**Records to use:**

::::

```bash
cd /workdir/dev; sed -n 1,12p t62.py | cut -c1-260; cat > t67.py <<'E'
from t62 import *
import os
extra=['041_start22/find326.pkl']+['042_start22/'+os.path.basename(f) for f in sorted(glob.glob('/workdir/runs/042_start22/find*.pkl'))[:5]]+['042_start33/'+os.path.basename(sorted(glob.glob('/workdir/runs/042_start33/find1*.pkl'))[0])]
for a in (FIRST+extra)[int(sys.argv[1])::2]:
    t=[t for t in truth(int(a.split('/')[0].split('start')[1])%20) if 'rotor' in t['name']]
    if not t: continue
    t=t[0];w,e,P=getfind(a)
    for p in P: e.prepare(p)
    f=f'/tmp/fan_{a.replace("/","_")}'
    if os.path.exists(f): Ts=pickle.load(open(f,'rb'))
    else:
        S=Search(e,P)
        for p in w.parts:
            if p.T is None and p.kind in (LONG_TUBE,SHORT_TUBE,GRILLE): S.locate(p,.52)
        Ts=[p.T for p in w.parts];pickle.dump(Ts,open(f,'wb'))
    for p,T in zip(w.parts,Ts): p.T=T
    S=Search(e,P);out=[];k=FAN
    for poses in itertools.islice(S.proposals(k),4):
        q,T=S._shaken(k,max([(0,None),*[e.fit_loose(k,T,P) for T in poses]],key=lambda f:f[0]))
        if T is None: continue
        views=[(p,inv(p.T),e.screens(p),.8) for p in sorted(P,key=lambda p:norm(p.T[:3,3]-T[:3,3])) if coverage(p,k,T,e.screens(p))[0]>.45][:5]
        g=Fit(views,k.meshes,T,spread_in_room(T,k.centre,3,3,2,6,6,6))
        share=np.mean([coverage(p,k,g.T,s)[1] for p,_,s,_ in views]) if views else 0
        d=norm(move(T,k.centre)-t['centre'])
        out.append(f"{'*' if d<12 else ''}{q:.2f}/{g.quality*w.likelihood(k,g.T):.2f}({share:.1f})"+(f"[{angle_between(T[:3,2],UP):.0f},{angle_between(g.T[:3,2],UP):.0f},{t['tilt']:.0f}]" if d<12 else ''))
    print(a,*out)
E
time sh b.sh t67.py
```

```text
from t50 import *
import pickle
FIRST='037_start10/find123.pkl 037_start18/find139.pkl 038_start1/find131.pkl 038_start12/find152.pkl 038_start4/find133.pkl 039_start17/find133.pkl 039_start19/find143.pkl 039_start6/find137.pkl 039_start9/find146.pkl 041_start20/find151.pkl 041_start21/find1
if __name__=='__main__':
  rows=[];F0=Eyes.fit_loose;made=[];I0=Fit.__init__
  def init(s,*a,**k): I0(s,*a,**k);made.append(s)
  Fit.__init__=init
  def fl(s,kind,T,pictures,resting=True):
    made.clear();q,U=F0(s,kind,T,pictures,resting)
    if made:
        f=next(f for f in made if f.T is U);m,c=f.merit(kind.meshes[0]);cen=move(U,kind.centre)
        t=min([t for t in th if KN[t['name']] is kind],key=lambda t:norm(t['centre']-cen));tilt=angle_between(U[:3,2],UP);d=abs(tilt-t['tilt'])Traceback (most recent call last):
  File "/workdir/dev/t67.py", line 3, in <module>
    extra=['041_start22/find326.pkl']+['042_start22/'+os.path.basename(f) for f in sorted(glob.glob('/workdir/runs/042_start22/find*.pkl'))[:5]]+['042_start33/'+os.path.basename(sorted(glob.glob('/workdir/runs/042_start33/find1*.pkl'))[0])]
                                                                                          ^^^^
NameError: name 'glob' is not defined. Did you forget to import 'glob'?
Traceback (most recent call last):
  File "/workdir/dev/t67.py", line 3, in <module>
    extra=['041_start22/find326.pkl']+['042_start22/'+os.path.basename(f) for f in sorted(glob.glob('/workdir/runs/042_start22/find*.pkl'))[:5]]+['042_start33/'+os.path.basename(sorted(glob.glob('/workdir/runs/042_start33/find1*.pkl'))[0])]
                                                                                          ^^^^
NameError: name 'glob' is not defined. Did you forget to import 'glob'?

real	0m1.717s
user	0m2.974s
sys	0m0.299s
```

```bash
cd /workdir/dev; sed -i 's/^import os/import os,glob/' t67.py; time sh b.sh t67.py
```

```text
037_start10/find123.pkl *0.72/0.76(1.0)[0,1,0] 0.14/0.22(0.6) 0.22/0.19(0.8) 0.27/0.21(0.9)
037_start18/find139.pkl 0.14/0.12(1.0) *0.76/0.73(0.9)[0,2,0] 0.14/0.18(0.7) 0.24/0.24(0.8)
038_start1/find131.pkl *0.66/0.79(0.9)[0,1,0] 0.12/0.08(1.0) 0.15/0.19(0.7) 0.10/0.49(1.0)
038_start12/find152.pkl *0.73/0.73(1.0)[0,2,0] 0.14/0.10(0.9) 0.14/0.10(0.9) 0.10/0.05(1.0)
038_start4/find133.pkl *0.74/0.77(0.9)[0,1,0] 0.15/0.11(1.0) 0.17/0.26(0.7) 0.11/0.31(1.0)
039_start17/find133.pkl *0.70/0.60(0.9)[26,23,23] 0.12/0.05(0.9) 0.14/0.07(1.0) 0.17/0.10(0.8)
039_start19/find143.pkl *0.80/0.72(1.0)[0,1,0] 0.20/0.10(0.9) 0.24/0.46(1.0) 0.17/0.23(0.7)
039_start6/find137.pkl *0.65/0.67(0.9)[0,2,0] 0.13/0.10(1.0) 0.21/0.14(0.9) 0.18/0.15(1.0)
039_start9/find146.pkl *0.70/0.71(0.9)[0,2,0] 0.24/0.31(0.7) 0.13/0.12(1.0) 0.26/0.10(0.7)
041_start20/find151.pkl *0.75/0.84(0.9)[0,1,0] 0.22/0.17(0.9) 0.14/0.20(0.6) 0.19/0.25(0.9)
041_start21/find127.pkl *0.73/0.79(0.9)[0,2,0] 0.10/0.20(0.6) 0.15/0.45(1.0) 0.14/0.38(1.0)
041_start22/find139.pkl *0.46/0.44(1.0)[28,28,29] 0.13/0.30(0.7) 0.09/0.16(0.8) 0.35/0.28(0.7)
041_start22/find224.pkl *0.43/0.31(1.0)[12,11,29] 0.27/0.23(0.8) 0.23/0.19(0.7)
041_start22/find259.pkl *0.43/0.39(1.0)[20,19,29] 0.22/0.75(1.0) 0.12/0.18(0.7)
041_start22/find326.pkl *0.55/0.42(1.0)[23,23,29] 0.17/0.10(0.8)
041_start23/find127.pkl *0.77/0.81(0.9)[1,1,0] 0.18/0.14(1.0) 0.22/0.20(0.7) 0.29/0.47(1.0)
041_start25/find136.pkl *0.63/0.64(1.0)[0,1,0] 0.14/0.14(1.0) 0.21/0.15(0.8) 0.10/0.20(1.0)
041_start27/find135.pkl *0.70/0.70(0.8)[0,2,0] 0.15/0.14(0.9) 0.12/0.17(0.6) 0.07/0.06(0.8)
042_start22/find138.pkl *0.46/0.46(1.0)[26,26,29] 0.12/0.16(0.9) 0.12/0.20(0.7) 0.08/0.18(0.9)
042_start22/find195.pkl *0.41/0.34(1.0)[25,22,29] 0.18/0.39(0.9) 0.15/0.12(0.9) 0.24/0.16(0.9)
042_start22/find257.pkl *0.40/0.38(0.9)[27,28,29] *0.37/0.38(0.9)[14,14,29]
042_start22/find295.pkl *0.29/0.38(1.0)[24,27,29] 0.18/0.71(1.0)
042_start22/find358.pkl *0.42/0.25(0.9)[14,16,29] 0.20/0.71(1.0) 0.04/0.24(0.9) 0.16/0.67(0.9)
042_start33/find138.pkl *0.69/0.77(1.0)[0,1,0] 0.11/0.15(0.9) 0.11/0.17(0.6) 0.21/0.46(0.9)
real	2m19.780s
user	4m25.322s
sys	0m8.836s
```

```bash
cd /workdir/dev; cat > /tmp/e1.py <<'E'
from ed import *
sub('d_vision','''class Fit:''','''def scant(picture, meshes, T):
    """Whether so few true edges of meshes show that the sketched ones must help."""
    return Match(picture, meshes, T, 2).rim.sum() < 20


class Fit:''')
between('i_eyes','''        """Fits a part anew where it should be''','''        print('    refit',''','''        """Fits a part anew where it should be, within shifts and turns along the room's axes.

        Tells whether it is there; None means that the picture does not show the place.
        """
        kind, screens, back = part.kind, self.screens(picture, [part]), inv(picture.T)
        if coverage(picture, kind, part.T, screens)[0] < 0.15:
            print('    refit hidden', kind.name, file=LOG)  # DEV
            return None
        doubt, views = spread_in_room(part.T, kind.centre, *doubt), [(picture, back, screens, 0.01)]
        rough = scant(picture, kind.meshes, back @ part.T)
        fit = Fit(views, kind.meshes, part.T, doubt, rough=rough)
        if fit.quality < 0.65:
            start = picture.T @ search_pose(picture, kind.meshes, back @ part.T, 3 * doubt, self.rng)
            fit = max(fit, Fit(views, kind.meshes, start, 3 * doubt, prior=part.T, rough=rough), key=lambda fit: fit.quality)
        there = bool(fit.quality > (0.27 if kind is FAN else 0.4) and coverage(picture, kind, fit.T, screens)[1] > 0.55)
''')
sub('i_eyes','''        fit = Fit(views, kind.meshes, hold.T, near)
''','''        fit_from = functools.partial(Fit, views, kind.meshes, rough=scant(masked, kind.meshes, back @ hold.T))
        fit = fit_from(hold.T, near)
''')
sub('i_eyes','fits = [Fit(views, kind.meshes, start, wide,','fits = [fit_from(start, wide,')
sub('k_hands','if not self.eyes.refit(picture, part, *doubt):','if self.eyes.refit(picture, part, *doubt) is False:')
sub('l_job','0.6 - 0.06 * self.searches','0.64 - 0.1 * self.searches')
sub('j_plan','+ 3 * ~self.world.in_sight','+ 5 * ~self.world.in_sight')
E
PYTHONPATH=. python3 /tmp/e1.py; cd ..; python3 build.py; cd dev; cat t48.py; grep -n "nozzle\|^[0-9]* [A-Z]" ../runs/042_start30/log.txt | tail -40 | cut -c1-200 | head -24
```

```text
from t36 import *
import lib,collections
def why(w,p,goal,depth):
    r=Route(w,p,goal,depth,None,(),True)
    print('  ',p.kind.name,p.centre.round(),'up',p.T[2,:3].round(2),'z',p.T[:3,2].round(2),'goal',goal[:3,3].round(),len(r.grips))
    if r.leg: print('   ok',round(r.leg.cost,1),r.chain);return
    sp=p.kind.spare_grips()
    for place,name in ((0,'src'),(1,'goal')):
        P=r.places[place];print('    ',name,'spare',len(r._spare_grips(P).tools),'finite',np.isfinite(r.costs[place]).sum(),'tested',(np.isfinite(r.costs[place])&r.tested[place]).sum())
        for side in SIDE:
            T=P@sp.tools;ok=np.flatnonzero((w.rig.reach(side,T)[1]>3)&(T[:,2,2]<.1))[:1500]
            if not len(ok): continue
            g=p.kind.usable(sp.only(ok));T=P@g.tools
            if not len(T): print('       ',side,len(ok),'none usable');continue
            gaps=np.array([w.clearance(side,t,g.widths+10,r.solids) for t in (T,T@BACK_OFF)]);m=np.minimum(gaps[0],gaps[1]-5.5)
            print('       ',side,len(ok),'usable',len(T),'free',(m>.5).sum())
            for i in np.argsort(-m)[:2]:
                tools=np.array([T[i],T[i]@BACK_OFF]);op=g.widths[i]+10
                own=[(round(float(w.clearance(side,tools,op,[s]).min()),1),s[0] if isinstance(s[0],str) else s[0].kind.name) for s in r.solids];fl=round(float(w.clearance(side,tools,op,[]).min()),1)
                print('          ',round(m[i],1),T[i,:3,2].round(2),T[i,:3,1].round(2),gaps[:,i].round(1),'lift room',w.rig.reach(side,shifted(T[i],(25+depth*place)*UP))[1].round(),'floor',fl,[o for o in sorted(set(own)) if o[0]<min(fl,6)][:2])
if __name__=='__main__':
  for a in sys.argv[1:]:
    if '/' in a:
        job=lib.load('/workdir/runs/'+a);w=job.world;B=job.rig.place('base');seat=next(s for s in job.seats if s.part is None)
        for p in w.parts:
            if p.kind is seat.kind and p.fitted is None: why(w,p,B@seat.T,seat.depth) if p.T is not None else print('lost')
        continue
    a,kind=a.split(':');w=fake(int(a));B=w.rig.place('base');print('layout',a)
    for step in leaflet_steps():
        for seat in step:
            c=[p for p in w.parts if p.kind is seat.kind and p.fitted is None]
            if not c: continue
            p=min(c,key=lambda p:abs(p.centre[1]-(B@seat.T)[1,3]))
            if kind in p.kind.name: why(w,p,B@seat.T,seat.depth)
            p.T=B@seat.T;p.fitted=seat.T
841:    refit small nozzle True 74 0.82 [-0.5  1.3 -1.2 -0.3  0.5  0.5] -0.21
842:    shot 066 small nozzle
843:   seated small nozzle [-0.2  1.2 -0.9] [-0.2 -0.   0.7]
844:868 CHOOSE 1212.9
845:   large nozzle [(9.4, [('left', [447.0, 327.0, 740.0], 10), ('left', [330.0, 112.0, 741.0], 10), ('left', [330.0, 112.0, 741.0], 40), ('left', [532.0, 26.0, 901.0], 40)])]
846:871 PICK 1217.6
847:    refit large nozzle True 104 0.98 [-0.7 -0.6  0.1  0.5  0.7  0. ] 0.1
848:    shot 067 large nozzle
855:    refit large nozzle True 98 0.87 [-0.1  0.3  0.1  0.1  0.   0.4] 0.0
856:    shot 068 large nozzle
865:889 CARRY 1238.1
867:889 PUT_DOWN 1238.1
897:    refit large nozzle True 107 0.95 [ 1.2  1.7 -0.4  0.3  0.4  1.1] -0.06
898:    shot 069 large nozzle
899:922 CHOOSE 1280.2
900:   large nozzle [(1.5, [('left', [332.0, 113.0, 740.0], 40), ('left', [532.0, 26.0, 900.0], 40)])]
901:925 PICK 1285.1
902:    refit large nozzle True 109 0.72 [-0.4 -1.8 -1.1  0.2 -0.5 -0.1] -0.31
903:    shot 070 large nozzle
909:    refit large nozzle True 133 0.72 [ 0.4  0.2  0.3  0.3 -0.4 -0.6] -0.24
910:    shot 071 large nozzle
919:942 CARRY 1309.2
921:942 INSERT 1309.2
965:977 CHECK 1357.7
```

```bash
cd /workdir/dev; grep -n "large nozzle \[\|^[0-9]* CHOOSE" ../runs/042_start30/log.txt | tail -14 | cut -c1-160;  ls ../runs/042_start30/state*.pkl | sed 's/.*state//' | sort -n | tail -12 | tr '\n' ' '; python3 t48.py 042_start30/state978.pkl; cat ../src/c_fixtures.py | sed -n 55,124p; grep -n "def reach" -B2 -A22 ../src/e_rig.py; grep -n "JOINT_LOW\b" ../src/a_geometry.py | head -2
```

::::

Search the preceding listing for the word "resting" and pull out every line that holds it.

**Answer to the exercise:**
  def fl(s,kind,T,pictures,resting=True):
    made.clear();q,U=F0(s,kind,T,pictures,resting)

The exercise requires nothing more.